2. Add the cilantro to the cream mixture. Zest the lime directly into the mixture, and then stir in with the cilantro. Cover with plastic wrap and refrigerate to steep and chill, 2 to 4 hours.
3. Strain the mixture, removing the cilantro and lime zest. If bits of cilantro and lime zest slip through, don't fret. It only adds to the aesthetic of the ice cream. Pour into an ice cream maker and churn until thickened to a soft-serve consistency, 15 to 20 minutes. Transfer the ice cream to a freezer-safe container and freeze at least 1 hour.
4. Serve garnished with candied lime peel or a simple sprig of cilantro.
4. Red Wine Ice Cream
What more can one ask for? Two of the best things ever combined in one bowl. You'll be the Queen of "Girl's Night" with this one. Here's a great recipe by fabulousladieswinesociety.com
Ingredients
1 bottle of red wine (a Merlot or a soft Shiraz is pretty darn fabulous for this)
3/4 cup brown sugar
2 cups pouring cream
1 vanilla bean
4 egg yolks
1 cup full cream milk
Directions
1. Pour the entire bottle of wine into a large pot. Simmer over a medium heat until it reduces to 1 cup of liquid. (This can take up to half an hour or more.) Set aside to cool.
2. Whisk together the brown sugar, cream and milk in a medium saucepan. Cut vanilla bean in half and scrape out the seeds, then add them to the saucepan along with the emptied bean.
3.Cook over a medium heat stirring constantly, until the mixture begins to steam but not boil.
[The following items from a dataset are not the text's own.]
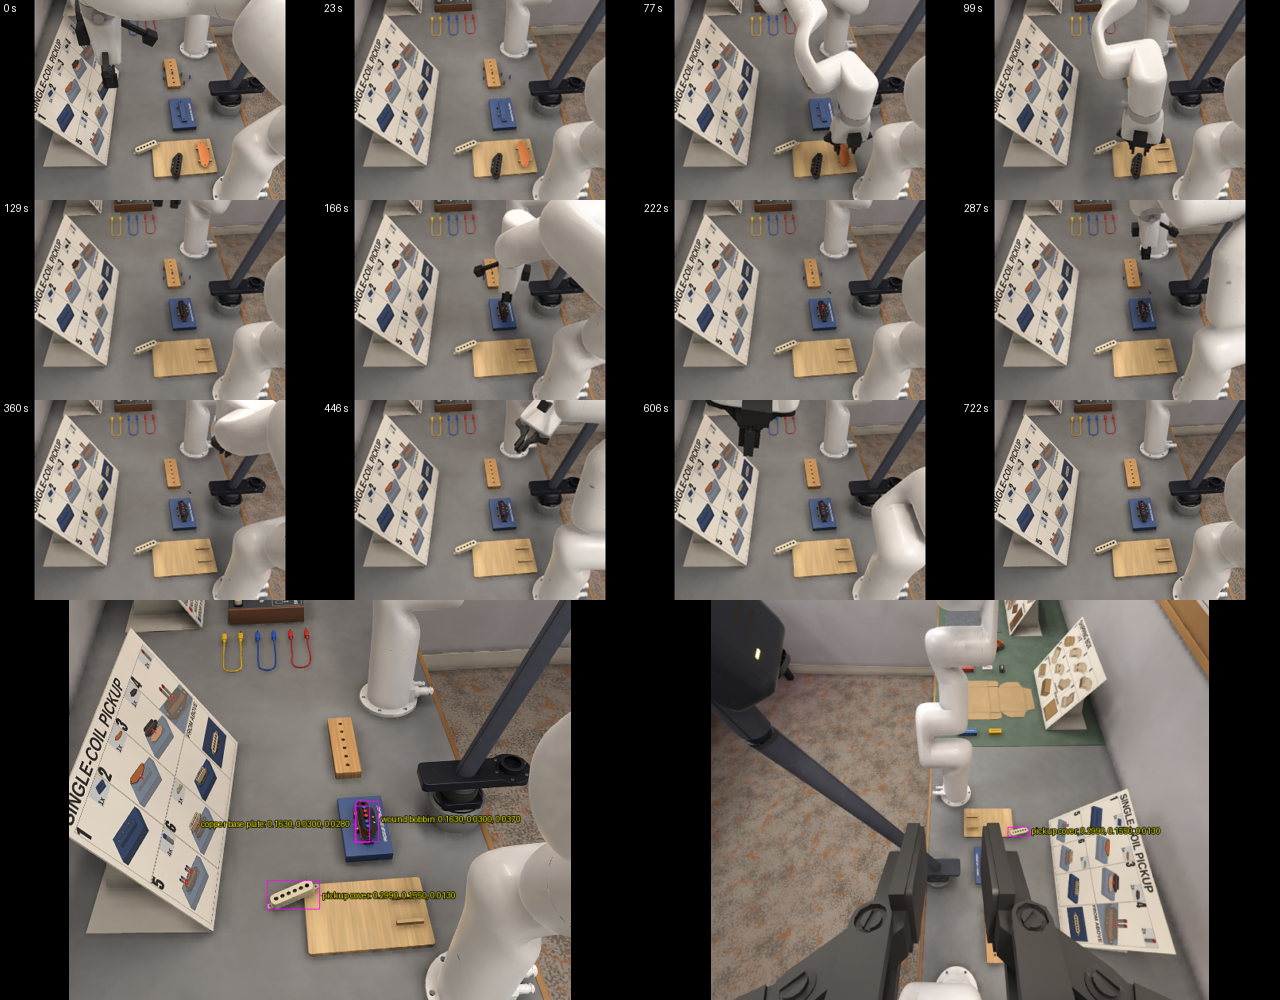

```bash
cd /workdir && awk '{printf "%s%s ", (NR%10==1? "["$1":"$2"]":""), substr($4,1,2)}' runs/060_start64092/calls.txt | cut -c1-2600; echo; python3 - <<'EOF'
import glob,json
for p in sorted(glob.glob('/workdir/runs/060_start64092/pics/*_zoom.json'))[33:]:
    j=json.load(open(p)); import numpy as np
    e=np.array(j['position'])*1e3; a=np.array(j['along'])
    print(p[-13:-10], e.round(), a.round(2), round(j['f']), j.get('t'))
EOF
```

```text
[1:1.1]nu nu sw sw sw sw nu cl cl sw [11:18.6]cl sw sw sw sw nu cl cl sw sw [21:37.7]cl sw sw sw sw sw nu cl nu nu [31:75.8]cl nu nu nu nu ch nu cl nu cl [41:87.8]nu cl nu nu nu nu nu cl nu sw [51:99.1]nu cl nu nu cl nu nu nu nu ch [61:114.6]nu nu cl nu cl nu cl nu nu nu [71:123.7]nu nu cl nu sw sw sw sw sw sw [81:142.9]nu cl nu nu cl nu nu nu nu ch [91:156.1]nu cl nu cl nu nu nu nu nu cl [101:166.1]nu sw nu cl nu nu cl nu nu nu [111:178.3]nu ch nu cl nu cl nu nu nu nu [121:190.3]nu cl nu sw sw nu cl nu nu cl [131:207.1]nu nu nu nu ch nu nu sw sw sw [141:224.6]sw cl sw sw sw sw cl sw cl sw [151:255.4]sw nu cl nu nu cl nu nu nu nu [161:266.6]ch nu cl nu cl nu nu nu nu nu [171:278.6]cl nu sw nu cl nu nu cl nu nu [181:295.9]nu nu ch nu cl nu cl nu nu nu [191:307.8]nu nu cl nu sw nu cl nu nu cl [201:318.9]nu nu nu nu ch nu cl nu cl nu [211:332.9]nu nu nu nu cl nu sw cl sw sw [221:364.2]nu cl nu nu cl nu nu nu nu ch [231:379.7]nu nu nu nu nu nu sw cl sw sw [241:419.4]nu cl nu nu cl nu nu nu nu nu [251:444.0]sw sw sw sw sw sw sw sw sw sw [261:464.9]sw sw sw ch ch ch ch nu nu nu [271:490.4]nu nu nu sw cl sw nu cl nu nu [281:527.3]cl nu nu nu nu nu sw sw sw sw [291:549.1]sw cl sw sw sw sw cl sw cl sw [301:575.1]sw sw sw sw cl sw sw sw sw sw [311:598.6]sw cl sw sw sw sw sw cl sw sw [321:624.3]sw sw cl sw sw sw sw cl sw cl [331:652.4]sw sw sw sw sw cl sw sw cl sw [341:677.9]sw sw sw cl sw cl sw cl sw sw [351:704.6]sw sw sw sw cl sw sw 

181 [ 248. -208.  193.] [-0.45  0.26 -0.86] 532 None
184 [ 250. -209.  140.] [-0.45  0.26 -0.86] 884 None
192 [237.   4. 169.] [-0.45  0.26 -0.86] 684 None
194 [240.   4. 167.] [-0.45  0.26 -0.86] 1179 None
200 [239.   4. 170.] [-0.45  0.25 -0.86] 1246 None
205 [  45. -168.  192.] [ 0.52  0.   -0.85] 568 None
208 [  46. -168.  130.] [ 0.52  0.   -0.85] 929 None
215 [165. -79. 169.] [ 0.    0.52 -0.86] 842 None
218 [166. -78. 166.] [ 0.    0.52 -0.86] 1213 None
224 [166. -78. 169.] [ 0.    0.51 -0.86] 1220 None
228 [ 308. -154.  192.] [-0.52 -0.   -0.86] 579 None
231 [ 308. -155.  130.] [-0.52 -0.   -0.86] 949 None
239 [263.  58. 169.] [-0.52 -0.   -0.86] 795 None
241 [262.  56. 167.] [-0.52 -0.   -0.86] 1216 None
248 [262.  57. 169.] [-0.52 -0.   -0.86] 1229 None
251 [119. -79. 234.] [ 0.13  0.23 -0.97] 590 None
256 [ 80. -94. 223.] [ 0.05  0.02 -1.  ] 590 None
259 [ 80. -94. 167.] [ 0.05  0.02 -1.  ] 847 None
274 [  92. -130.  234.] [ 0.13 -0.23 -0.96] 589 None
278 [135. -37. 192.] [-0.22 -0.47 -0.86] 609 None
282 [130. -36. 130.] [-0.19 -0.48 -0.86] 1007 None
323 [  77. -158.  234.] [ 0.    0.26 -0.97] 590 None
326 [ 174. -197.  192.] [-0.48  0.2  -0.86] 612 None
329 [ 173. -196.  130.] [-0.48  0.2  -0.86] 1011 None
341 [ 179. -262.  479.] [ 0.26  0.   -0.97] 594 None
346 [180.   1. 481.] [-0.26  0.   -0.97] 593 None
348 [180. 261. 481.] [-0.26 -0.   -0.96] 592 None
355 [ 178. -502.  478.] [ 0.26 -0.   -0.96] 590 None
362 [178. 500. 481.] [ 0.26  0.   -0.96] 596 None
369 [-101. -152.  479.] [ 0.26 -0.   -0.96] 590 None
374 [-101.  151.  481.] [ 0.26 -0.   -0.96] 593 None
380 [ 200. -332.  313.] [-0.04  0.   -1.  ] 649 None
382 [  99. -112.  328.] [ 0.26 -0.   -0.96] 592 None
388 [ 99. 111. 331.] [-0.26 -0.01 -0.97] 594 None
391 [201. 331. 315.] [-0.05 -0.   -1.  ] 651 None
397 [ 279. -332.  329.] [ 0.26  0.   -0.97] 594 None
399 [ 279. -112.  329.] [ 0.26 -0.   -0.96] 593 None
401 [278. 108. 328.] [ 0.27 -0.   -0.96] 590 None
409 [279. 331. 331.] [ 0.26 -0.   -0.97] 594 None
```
4. Meanwhile, in a stand mixer, beat egg yolks until thick and pale. Remove the empty vanilla bean pod from the cream and then very slowly pour it into the egg yolks whilst constantly whisking the mixture.
5. Return the mixture to the stove and place back over a medium heat. Stir constantly until the mixture thickens enough to coat the back of a wooden spoon. Remove from the heat. Then strain the mixture into a large bowl.
6. Finally, stir in the reduced wine. Chill in the fridge for a couple of hours or until very cool, before pouring it into your home ice cream maker.
7. Serve your red wine ice cream freshly churned for maximum deliciousness.
5. Rum and Bacon Ice Cream
Another iconic combo. Rum ice cream is already amazing in itself but adding bacon to it just amplifies its awesomeness. Adding bacon to your ice cream isn't as crazy as you think. It's the same concept as adding salty crushed peanuts to your ice cream, combining sweet and savory. Here is a great recipe from cookingwaithjanica.com
Ingredients
5 Strips of Candied Bacon (recipe)
3 Tablespoons of Butter
5 Egg Yolks
2 3/4 Cup Half & Half
3/4 Cup Dark Brown Sugar (packed)
3 Teaspoons Dark Rum
1/4 Teaspoon Vanilla Extract
Directions
1. Once your candied bacon has cooled, chop it into tiny pieces.
2. Next, melt the butter in a saucepan. Stir in the brown sugar and half of the half and half. Pour the remaining half-and-half into a bowl set in an ice bath and set a mesh strainer over the top.
3. In another bowl, whisk the egg yolks together and slowly stir in the brown sugar mixture. Whisk together and pour back into your saucepan. Cook over low heat, constantly stirring and scraping the bottom, until the custard thickens enough to coat your spatula. Strain the custard into the half-and-half, stirring over the ice bath, until cool.
4. When cool, add rum and vanilla. Stir then freeze in your ice cream maker (I used this one) according to manufacturers directions. Add bacon bits during the last few minutes of churn. Depending on the consistency desired, you may find that you want to put the ice cream in the freezer for a few hours to set.